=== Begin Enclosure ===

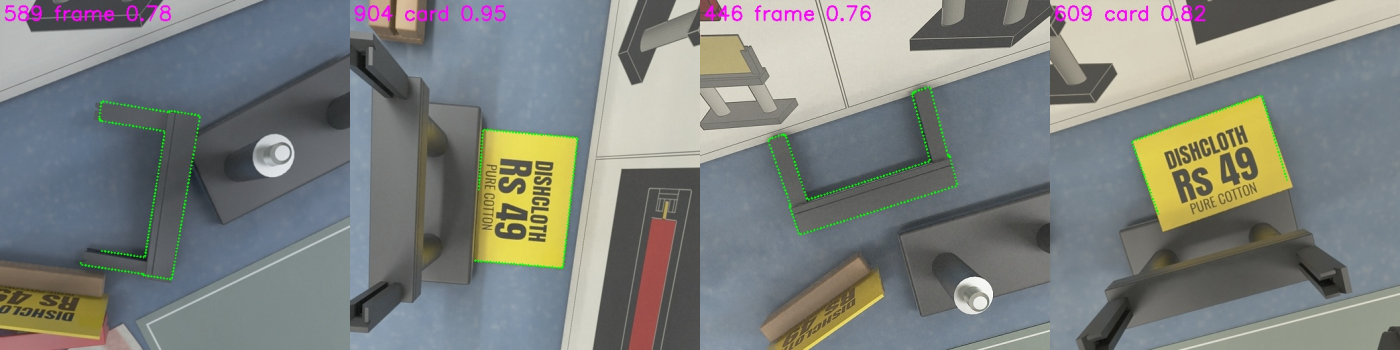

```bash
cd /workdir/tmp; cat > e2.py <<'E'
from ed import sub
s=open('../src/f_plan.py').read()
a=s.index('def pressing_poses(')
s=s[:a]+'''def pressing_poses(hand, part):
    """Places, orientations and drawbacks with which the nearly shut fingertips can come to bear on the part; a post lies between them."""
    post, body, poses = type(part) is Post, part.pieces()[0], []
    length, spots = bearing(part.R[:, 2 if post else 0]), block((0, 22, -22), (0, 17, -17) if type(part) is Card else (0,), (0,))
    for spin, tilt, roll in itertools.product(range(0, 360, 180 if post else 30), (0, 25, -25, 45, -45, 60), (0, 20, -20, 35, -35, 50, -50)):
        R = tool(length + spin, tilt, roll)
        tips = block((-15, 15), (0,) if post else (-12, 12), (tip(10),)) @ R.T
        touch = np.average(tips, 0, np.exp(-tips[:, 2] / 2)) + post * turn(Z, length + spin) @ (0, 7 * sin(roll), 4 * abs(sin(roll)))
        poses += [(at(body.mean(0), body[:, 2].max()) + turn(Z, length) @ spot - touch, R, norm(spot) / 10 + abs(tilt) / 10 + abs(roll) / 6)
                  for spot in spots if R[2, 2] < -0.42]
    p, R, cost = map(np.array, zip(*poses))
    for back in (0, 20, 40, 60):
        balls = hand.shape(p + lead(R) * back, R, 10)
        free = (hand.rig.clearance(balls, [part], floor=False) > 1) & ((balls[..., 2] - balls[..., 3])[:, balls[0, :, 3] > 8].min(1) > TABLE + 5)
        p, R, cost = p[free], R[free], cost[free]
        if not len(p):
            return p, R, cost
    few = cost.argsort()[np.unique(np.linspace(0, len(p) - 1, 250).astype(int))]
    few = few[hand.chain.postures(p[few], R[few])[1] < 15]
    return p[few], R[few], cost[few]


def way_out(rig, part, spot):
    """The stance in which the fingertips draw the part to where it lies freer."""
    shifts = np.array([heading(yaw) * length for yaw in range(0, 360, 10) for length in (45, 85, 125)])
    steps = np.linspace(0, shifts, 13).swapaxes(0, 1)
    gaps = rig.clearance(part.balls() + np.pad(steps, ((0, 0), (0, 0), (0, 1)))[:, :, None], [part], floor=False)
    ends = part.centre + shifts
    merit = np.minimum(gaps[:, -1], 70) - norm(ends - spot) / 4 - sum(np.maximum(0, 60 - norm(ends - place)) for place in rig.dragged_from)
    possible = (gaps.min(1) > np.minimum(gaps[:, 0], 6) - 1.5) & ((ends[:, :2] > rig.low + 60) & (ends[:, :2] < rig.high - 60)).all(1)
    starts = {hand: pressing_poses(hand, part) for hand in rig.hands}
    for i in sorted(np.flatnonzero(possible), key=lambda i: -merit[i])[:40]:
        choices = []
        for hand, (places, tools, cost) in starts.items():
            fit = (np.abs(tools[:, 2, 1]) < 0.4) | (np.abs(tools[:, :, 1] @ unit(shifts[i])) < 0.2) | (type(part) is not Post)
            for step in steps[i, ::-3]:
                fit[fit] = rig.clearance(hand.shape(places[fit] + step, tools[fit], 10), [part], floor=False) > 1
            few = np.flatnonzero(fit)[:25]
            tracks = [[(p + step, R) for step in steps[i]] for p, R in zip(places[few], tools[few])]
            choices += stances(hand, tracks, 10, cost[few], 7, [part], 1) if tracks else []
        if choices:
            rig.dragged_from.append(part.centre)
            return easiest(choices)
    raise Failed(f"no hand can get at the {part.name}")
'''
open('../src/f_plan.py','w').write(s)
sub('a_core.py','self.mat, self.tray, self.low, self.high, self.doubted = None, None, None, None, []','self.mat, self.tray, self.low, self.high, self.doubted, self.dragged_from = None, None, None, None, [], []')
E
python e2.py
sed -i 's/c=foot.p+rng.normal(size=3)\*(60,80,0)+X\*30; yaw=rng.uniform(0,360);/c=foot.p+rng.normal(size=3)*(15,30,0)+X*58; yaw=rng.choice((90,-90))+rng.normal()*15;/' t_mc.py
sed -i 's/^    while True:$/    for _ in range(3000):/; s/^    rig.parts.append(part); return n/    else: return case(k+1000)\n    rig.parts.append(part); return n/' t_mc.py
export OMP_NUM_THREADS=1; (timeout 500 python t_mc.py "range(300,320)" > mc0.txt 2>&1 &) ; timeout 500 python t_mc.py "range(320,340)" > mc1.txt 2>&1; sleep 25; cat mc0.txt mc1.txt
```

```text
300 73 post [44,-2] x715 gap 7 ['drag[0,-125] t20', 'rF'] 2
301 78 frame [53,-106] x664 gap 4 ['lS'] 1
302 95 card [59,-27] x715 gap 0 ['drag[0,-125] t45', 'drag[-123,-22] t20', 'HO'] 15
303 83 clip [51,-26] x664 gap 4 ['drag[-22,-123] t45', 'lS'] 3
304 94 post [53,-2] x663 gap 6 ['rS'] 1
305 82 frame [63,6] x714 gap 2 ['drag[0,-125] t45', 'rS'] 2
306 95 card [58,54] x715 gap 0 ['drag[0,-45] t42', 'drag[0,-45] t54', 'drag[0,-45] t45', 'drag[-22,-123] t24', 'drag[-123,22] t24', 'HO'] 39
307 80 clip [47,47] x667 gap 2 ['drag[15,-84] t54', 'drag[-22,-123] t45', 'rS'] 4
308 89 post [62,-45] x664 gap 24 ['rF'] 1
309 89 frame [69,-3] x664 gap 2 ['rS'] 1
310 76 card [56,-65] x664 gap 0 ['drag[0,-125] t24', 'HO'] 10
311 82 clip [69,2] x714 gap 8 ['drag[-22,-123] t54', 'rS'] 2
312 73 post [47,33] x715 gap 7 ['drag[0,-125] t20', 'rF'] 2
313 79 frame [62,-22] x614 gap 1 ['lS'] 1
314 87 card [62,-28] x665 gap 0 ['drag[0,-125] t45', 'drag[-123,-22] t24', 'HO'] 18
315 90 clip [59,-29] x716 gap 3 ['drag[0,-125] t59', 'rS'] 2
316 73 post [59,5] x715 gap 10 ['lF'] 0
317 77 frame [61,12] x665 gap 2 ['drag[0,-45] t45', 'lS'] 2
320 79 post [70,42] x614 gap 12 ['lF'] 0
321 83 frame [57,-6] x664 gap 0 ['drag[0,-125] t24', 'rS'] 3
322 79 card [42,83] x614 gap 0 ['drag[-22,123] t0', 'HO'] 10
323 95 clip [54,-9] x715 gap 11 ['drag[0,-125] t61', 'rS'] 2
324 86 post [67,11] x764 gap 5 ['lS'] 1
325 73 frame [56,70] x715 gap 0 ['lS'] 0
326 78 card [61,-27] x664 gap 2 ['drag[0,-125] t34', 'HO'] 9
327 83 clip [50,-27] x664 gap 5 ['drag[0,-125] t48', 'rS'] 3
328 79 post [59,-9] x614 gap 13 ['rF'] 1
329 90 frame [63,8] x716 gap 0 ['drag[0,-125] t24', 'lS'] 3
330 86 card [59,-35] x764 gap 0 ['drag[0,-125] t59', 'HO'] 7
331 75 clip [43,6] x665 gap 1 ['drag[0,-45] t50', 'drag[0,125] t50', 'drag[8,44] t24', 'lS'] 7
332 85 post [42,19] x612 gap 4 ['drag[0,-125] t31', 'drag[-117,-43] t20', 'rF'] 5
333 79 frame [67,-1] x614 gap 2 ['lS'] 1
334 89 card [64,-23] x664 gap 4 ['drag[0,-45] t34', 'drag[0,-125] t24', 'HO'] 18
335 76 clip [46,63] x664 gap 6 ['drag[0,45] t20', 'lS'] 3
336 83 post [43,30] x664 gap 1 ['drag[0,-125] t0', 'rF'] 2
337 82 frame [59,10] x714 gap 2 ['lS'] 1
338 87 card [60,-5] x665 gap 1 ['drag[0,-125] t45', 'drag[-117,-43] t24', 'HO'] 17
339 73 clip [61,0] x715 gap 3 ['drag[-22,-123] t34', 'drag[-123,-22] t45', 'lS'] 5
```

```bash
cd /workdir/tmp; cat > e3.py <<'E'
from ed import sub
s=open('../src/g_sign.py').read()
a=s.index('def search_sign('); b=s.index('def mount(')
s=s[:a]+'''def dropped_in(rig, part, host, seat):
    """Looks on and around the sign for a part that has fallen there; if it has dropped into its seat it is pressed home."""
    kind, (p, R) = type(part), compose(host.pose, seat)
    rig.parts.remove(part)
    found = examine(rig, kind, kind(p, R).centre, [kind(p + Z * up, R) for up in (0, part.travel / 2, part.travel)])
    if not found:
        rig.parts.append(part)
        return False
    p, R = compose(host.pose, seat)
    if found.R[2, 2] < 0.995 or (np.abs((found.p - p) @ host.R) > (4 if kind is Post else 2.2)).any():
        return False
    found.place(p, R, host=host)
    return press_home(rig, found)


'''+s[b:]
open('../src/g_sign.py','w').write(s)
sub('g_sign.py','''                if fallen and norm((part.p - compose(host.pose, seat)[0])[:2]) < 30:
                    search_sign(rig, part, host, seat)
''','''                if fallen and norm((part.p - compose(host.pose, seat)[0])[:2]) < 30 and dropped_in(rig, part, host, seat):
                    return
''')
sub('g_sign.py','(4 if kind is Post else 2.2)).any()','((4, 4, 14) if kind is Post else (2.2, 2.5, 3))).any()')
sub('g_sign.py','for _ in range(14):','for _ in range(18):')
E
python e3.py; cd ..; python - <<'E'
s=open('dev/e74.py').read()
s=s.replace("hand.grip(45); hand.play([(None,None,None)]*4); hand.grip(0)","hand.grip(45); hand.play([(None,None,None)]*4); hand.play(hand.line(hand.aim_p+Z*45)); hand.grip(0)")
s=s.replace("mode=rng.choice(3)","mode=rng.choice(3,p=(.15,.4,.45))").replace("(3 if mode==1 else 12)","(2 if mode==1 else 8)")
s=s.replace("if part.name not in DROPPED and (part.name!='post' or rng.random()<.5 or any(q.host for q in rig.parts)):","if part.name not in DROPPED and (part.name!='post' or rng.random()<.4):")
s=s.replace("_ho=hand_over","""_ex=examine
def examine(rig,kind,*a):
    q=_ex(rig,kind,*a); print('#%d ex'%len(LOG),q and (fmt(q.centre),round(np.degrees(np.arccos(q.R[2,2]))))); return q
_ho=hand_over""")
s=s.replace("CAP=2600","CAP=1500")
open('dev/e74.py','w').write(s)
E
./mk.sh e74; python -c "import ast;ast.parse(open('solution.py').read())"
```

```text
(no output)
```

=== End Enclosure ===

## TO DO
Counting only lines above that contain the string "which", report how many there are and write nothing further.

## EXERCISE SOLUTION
2